Christof Ressi info at christofressi.com
Sat Sep 11 02:53:22 CEST 2021

Here's some more background info:

If [readsf~] notices that the read buffer is empty, it doesn't just 
output silence, instead it signals the I/O thread and waits until data 
is available. This means that the outpout of [readsf~] is always 

Now, if you call [1( right after [open(, the read buffer might still be 
empty on the next call of the perform routine, so [readsf~] can block 
for some time.

I have added some debugging statements in the [readsf~] code to check 
when and how long the perform routine blocks.

First I use 
https://docs.microsoft.com/de-de/sysinternals/downloads/rammap to clear 
the file cache. Then I try to play a soundfile repeatedly without delay 
between [open( and [1(. These are the results:

readsf~: wait...
readsf~: ... done
readsf~ blocked for 5.931837 ms
readsf~: wait...
readsf~: ... done
readsf~ blocked for 0.007390 ms
readsf~: wait...
readsf~: ... done
readsf~ blocked for 0.169551 ms
readsf~: wait...
readsf~: ... done
readsf~ blocked for 0.008211 ms
readsf~: wait...
readsf~: ... done
readsf~ blocked for 0.129729 ms
readsf~: wait...
readsf~: ... done
readsf~ blocked for 0.014779 ms
readsf~: wait...
readsf~: ... done
readsf~ blocked for 0.137119 ms
readsf~: wait...
readsf~: ... done
readsf~ blocked for 0.034896 ms

Initially the file is not cached and Pd blocks for about 6 ms, but 
subsequent reads only block for a fraction of a milliseconds.

But as IOhannes has pointed, this is very dependent on your OS, the size 
of the file and the overall state of the file cache.
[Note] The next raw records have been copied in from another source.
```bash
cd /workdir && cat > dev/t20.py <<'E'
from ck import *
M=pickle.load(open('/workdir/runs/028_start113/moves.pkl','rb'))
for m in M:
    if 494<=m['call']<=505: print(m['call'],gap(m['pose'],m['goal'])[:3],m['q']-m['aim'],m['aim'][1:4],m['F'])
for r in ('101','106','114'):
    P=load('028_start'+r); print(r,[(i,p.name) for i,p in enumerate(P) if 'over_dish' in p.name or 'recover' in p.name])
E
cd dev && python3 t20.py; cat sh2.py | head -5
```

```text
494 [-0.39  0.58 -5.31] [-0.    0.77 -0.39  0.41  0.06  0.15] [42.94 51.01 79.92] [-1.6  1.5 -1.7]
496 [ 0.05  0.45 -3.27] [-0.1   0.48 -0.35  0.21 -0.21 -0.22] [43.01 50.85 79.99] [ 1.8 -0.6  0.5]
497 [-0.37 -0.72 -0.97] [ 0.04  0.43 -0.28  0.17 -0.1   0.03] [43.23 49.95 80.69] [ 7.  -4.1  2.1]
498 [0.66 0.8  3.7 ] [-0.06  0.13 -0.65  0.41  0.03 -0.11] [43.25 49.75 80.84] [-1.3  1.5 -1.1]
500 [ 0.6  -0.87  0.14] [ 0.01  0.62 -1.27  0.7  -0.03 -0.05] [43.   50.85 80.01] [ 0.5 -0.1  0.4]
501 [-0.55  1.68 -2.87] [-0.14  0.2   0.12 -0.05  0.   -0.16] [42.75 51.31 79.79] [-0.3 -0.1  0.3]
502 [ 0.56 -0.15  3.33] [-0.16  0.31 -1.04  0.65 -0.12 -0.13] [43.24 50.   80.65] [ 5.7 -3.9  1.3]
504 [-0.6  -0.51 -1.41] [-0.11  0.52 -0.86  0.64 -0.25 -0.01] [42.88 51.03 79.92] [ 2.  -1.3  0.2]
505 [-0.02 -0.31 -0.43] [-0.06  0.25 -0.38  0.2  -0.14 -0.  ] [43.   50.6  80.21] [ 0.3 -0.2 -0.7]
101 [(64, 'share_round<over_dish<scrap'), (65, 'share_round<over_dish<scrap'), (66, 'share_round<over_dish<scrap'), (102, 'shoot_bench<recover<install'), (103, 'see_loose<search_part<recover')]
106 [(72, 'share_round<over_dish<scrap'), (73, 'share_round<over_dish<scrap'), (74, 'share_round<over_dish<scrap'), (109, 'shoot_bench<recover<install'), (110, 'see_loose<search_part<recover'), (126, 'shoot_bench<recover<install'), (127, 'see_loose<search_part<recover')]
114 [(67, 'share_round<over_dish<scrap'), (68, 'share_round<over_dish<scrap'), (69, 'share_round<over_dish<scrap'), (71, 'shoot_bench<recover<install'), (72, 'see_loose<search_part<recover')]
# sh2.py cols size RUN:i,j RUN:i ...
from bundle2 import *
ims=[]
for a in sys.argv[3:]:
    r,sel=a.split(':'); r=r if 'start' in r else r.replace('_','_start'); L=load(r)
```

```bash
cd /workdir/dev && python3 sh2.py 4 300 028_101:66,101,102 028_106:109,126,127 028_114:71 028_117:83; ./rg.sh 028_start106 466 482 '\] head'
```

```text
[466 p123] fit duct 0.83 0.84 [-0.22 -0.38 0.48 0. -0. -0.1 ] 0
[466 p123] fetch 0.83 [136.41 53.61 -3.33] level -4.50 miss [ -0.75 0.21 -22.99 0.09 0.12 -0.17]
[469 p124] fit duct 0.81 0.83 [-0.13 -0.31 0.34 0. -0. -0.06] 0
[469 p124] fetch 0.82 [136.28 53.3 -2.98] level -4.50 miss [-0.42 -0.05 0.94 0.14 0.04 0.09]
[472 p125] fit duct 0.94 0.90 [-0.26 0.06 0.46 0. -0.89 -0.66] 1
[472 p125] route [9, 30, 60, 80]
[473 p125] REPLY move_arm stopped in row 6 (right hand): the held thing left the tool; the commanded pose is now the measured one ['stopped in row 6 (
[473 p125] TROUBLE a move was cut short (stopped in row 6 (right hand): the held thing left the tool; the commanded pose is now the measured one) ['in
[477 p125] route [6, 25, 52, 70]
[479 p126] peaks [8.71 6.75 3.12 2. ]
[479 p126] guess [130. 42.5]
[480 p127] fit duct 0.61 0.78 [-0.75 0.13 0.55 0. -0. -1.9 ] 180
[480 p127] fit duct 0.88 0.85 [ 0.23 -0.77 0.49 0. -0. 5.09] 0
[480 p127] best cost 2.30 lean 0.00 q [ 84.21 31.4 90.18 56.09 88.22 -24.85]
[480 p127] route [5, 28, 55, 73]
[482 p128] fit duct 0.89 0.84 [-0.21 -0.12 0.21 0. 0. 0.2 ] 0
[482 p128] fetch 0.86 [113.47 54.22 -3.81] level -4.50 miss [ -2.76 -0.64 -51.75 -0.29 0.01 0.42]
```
Often you can get 
away with reopening the file without delay, but it is not 100% safe, so 
you should better add a [delay]. If you want to loop without gaps, you 
can actually use two [readsf~] objects and call [1( and [open( alternately.


By the way, the help patch for [readsf~] really needs to be updated. It 
currently says:

> You must open the soundfile in advance (a couple of seconds before 
> you'll need it) using the "open" message.
This should really be "a couple of milliseconds". Also, we could add 
"... otherwise Pd might block" to make clear what happens.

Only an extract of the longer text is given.